Malta, Italy and Greece have urged the European Union to provide more money to help them cope with an increasing flow of migrants from the Middle East and North Africa.

Speaking at the end of a day’s conference in Cyprus, Maltese hote affairs minister Carmelo Mifsud Bonnici stressed that "This is not just a national problem but it is a European problem and it is a European problem which needs European instruments to solve."

Some 26,000 illegal migrants have taken boats across the Mediterranean to the Italian island of Lampedusa and another 1,000 have fled to Malta.

"We, the Mediterranean member states, which are on the front line and receive disproportionate pressure from the increasing, mixed migratory flows, shouldn't be left alone to deal with these challenges — and we cannot," Cypriot Interior Ministry Neoklis Sylikiotis told reporters after talks with officials from Spain, Italy, Greece and Malta.

Sylikiotis said the EU must be more specific on how it can help.

Italy's undersecretary to the Interior Ministry Alfredo Mantovano said his country has received some 30,000 migrants from Tunisia and 8,000 more from Libya over the last three months.

"This burden must be shared as much as possible throughout the European Union," Mantovano said.

The Cypriot minister said Mediterranean EU member states want to see the bloc set up a special, humanitarian emergency "solidarity fund" to help them deal with future migrant and asylum seeker inflows.

He also said they want swift agreement with the EU's border control agency Frontex on a common coastline patrol system stretching across the Mediterranean.
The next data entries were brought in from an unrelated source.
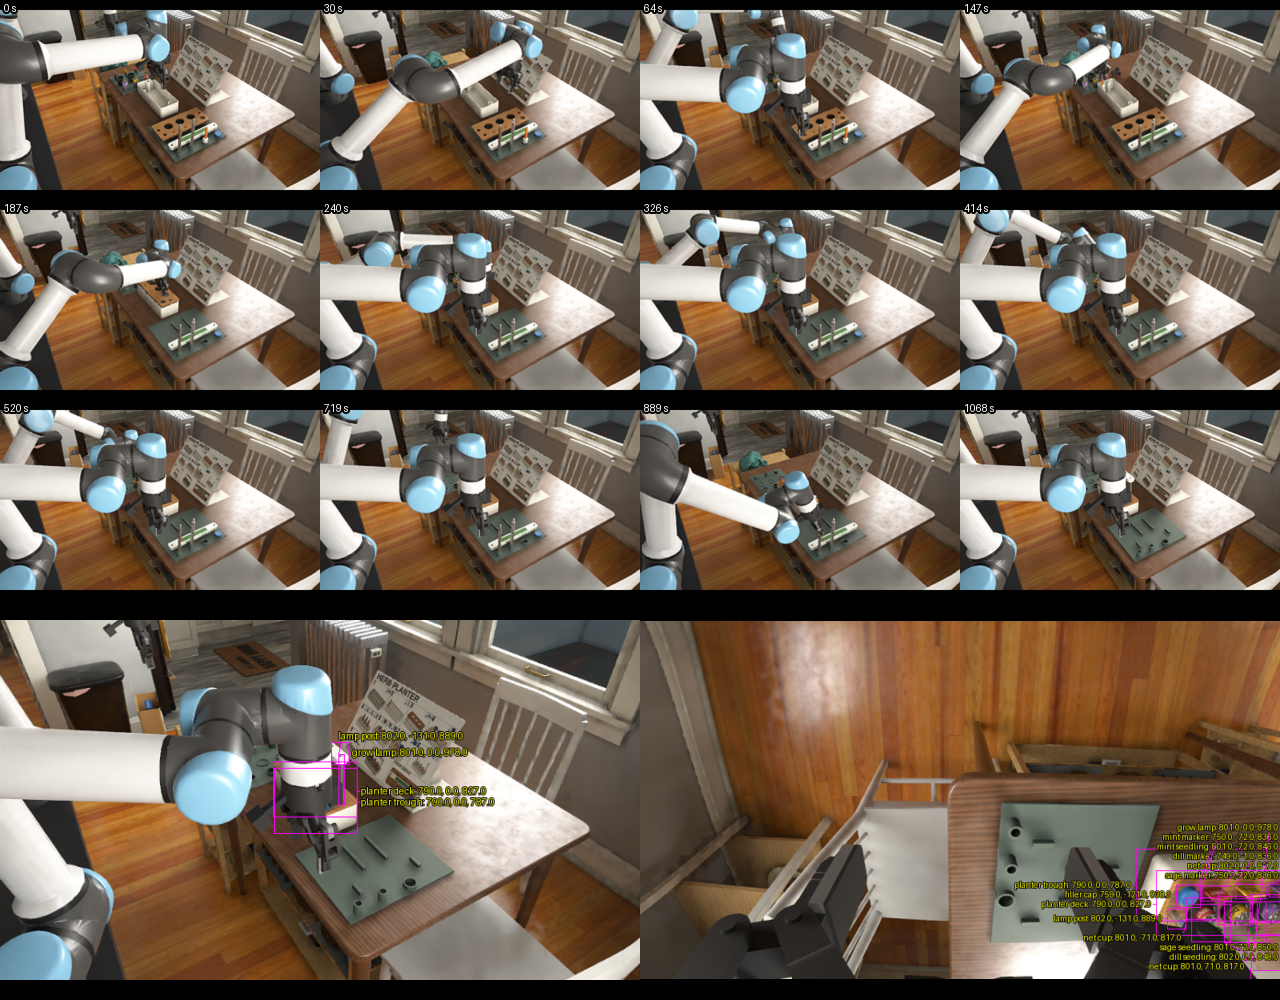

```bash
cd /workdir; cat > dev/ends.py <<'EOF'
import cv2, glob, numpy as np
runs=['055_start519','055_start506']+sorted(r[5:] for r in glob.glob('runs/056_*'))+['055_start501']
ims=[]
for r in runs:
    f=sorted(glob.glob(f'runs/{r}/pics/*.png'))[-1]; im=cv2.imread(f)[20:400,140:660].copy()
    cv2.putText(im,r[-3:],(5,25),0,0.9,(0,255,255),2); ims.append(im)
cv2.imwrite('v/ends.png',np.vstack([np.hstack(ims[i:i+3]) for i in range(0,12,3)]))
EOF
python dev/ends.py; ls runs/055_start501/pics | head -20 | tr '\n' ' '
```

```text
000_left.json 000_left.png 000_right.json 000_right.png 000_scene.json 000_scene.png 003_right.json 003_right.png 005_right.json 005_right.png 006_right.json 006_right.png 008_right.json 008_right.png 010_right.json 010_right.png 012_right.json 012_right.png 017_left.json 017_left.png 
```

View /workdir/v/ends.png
They are also urging speedier negotiations on repatriation agreements with countries from which migrants originate and want the EU to adopt a common migration and asylum policy by 2012.

Greece's Public Order Minister Christos Papoutsis said the EU needs to refocus on forging a development strategy for the Mediterranean that would create jobs, protect the environment and provide stability in the region.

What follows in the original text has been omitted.